Le lendemain, le Libanais revient : « C’est très compliqué, dit-il. Il faut d’abord classer les perles par mesures, puis par orient, puis selon leur forme ; voir si elles sont bien rondes ou baroques. » Bref, non seulement c’est compliqué, mais par-dessus le marché le Libanais dit qu’il doit amener un autre acheteur possible, plus compétent que lui. En quatre jours on termine. Il paye trente mille pesos. Au dernier moment j’ai retiré une perle rose et deux perles noires pour en faire cadeau à la femme du consul belge. En bons commerçants, ils en profitent pour dire que ces trois perles valent à elles seules cinq mille pesos. Je prends quand même les perles.

Le consul belge fait des difficultés pour accepter les perles. Il me gardera les quinze mille pesos. Donc je suis en possession de ving-sept mille pesos. Il s’agit de mener à bien la troisième affaire.

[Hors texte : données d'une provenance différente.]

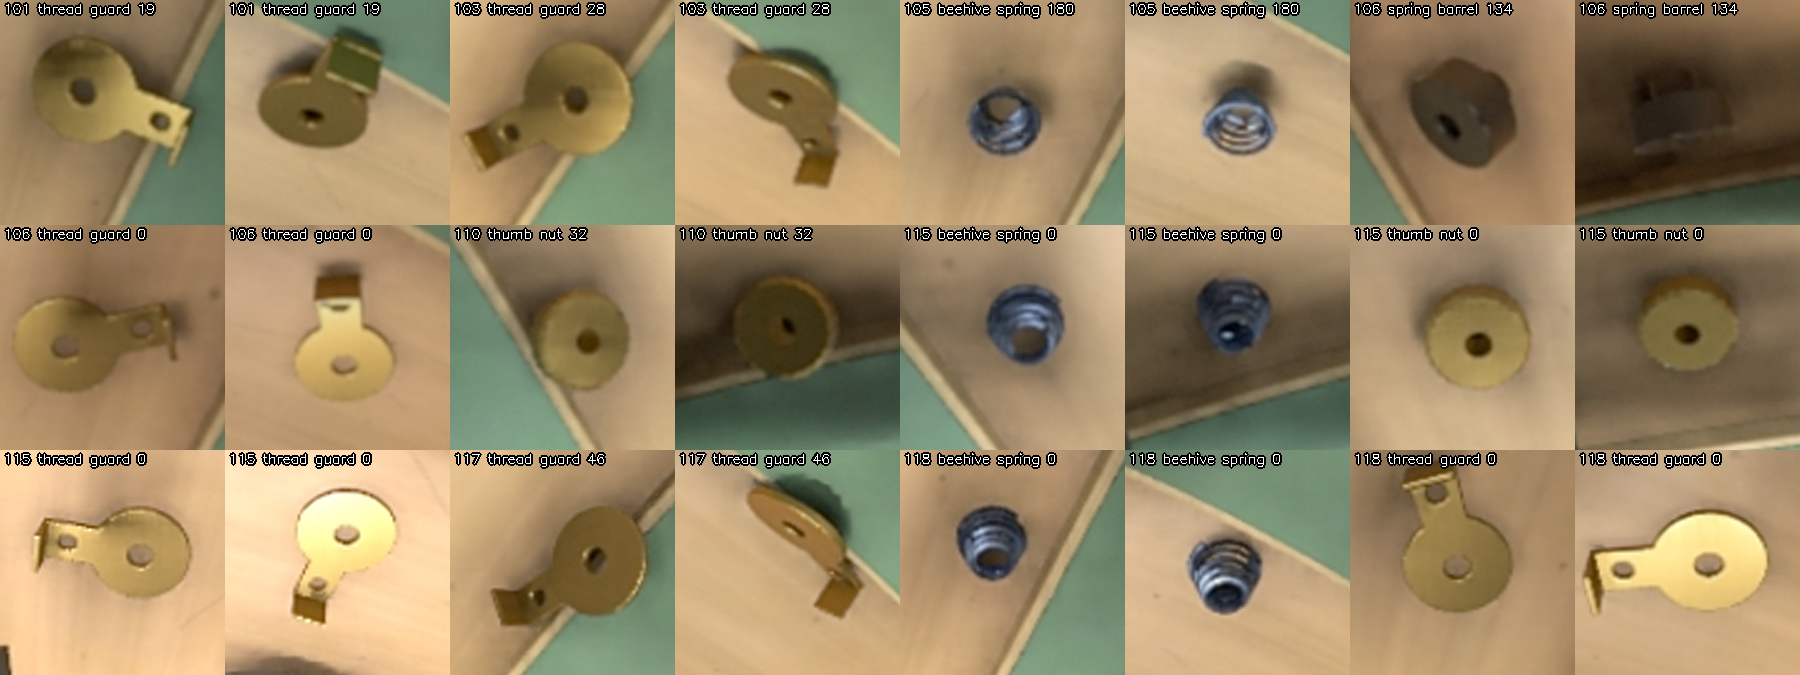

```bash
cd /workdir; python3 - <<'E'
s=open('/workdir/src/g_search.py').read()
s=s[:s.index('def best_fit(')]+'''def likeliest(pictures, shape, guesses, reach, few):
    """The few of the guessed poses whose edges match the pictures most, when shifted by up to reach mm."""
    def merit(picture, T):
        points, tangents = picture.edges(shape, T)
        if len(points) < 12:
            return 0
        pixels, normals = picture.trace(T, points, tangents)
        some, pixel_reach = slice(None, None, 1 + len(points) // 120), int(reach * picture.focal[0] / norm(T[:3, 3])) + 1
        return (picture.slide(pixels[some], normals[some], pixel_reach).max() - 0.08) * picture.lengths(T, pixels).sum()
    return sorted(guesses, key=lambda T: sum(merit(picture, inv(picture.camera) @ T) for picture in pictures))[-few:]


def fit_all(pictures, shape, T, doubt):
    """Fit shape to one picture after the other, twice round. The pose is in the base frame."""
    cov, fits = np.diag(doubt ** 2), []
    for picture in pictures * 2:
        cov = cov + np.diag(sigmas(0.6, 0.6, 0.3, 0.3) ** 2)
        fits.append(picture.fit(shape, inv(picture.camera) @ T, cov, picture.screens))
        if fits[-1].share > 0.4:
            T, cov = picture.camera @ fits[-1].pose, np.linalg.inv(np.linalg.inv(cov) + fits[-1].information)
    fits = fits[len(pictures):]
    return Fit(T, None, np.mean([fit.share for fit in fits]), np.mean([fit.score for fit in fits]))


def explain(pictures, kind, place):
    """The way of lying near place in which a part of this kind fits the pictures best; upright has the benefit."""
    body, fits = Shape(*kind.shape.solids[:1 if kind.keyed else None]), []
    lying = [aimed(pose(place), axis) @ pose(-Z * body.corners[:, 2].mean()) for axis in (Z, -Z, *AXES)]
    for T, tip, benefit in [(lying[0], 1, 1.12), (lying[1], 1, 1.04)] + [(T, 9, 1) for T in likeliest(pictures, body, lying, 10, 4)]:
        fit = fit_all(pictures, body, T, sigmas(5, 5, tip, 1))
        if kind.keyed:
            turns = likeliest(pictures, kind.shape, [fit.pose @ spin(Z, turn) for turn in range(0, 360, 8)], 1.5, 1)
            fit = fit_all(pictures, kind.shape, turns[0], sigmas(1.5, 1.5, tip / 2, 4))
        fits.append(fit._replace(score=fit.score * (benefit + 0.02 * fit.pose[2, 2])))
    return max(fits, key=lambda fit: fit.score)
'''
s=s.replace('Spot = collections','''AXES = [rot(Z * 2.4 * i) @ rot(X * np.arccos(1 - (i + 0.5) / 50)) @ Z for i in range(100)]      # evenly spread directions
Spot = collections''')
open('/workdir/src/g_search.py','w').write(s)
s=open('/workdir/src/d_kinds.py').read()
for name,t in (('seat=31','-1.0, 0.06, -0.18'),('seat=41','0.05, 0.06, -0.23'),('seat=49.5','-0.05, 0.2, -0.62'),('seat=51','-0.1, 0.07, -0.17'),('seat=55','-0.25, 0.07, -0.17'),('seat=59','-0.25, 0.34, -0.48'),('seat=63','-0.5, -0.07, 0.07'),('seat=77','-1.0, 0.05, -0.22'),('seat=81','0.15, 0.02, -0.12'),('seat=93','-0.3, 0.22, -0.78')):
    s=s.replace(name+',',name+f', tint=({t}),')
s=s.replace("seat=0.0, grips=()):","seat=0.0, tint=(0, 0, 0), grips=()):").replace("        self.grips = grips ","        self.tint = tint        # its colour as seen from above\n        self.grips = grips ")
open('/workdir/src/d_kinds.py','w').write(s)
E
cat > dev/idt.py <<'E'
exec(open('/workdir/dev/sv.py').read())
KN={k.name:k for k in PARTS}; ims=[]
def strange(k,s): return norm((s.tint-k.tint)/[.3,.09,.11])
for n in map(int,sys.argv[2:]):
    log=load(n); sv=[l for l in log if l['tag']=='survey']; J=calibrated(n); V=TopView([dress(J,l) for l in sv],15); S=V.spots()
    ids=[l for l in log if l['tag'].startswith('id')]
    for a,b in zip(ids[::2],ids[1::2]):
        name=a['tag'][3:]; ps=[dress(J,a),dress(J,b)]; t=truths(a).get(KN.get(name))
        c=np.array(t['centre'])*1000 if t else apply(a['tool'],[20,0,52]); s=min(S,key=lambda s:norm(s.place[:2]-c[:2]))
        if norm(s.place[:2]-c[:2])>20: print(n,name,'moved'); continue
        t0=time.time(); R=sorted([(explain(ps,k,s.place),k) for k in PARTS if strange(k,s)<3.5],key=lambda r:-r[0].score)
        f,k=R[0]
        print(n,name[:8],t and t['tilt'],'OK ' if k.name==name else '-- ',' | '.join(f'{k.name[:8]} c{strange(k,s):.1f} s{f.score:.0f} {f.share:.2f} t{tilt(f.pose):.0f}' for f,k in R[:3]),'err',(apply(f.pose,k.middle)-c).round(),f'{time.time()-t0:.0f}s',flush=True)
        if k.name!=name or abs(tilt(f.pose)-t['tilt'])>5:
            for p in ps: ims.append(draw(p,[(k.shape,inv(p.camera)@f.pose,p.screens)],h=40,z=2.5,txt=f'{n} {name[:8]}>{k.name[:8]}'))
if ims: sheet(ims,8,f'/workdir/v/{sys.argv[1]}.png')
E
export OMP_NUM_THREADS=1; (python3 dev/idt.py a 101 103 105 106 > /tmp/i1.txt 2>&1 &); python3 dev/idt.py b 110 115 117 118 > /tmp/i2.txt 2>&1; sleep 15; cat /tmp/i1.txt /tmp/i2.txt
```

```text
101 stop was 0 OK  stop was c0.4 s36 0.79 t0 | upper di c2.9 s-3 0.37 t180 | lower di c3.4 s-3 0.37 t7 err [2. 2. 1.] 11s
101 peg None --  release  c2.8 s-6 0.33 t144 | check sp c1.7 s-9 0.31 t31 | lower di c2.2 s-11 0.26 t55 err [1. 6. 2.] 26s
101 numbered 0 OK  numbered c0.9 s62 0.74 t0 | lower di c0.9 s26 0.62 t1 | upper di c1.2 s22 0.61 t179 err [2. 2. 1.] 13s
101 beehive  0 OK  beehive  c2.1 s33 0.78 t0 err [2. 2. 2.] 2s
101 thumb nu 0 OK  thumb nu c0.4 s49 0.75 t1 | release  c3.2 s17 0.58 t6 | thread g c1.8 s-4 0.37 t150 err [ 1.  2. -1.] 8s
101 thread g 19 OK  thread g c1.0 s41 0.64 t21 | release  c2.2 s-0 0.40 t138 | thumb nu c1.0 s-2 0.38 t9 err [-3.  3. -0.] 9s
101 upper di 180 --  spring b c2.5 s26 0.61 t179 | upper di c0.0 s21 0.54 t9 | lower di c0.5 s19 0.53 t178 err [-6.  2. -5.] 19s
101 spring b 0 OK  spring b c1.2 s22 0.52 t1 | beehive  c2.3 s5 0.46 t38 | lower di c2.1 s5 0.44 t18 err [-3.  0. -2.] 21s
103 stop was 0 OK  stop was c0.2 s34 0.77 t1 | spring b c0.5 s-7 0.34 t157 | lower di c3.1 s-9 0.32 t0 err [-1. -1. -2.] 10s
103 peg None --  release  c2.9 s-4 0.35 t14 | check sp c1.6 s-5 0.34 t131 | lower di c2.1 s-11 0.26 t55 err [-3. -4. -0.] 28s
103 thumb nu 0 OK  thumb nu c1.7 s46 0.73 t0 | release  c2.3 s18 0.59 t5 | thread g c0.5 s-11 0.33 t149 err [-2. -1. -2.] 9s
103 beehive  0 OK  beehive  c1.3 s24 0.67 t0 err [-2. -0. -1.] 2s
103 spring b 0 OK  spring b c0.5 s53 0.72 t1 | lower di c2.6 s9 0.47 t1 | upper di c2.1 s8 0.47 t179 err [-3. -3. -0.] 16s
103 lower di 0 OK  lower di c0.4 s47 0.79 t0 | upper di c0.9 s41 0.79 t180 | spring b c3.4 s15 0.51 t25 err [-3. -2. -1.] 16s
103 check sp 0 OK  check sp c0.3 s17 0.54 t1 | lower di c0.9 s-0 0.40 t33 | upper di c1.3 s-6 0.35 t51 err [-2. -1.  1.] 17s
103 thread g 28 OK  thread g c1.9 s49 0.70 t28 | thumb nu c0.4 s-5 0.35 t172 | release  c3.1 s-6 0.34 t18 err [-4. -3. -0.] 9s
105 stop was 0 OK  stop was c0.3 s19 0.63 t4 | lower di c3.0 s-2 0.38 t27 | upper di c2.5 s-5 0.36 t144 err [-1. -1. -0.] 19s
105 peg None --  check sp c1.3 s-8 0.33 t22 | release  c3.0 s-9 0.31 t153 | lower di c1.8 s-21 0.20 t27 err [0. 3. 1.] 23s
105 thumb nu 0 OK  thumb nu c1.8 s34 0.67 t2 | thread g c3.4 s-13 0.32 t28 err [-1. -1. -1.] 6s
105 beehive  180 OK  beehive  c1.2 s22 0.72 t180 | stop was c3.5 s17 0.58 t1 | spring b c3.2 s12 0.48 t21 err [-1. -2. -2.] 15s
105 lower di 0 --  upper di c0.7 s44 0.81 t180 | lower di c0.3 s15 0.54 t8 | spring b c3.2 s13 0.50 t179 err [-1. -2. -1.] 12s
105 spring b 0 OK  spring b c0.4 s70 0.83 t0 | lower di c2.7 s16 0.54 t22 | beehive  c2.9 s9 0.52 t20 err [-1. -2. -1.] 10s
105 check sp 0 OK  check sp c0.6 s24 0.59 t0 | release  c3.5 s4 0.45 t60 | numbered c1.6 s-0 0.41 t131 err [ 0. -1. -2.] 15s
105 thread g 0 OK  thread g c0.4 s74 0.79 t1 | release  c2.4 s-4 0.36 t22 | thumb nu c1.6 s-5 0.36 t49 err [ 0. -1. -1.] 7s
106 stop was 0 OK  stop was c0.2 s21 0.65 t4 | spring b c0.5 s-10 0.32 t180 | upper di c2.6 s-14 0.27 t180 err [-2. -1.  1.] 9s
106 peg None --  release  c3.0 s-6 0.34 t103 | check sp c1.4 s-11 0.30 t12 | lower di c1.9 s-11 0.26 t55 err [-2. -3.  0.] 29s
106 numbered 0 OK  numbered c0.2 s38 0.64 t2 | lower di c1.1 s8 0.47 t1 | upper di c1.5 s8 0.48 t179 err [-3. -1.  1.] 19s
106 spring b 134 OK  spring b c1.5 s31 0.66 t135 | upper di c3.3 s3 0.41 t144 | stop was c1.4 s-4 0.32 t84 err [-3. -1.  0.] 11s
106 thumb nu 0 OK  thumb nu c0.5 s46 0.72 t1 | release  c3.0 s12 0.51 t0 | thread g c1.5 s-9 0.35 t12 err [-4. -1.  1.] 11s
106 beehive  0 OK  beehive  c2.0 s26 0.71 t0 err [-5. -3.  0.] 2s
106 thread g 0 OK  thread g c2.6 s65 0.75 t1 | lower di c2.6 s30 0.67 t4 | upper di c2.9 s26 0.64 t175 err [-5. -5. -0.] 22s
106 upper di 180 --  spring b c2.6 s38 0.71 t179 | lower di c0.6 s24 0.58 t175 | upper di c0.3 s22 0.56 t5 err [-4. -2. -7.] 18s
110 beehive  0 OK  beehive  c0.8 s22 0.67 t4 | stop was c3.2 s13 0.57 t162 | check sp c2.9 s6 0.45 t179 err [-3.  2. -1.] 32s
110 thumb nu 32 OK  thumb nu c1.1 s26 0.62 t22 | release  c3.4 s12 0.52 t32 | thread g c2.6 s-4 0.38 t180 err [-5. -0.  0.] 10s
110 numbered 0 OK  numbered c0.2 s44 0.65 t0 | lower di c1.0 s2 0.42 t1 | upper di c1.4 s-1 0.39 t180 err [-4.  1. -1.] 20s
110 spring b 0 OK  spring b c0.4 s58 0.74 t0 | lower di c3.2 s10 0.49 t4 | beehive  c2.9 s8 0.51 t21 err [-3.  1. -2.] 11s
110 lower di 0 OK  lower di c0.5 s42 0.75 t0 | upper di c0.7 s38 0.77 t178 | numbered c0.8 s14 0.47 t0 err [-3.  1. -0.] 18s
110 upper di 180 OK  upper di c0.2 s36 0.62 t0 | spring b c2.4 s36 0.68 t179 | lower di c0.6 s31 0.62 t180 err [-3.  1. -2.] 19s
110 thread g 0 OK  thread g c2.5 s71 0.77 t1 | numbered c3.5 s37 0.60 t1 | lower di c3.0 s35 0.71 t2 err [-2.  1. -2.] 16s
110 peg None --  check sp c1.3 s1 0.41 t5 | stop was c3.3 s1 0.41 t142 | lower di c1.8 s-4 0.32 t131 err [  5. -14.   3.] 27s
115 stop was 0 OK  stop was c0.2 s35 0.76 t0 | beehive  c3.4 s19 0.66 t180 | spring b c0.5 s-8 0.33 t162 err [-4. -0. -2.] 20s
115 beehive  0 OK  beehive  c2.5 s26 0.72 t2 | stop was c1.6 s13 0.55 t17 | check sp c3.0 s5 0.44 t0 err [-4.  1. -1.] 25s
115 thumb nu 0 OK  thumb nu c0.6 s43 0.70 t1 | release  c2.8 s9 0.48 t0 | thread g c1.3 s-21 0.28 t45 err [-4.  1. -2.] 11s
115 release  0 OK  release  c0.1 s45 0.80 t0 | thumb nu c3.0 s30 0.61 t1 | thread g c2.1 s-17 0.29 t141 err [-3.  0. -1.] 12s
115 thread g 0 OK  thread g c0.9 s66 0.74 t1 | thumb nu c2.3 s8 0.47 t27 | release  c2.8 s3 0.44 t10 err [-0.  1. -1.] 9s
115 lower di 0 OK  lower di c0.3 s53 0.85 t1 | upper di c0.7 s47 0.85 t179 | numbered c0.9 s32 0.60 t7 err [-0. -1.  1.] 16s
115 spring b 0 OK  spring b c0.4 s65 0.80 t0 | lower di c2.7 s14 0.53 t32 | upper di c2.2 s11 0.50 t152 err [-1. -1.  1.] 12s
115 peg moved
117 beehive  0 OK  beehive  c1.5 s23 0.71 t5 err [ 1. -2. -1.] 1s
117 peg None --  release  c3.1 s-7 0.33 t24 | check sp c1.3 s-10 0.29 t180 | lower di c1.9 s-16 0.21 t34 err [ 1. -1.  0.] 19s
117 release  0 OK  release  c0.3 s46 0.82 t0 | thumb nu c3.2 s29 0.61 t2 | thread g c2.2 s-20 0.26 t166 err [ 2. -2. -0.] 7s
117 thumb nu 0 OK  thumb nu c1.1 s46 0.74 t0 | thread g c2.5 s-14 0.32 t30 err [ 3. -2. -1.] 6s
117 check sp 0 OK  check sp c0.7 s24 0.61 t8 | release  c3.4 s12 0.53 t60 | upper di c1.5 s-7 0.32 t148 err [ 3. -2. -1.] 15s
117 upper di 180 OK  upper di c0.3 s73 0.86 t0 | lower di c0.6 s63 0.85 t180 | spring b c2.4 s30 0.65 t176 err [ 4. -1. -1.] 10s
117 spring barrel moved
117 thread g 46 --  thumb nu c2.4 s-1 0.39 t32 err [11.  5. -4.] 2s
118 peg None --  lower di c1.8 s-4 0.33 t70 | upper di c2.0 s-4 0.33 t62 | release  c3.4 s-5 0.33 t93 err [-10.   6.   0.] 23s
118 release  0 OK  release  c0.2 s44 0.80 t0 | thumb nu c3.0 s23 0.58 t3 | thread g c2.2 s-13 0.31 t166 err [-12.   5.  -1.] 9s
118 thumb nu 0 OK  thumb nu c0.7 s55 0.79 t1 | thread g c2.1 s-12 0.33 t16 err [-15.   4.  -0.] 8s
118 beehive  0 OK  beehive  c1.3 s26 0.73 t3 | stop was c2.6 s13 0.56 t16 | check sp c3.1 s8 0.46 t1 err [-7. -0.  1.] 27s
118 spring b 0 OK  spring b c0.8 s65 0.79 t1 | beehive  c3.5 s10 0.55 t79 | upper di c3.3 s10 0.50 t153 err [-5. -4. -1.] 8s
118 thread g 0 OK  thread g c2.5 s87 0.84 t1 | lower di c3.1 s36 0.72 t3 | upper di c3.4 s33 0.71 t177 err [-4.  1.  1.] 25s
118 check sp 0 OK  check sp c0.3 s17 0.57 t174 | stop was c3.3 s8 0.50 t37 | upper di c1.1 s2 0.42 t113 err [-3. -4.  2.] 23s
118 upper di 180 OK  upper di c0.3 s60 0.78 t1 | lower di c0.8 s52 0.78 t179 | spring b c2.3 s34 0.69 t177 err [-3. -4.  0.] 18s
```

Comment, de quelle façon vais-je m’y prendre ? Un bon ouvrier gagnait en Colombie de huit à dix pesos par jour. Donc les vingt-sept mille pesos, c’est une grosse somme. Je vais battre le fer tant qu’il est chaud. Le commandant a touché vingt-trois mille pesos. Avec ces vingt-sept mille en plus, cela lui ferait cinquante mille pesos.

— Commandant, combien vaut un commerce qui ferait vivre quelqu’un mieux que vous ?

— Un bon commerce vaut comptant, de quarante-cinq à soixante mille pesos.

— Et que produit-il ? Trois fois ce que vous gagnez ? Quatre fois ?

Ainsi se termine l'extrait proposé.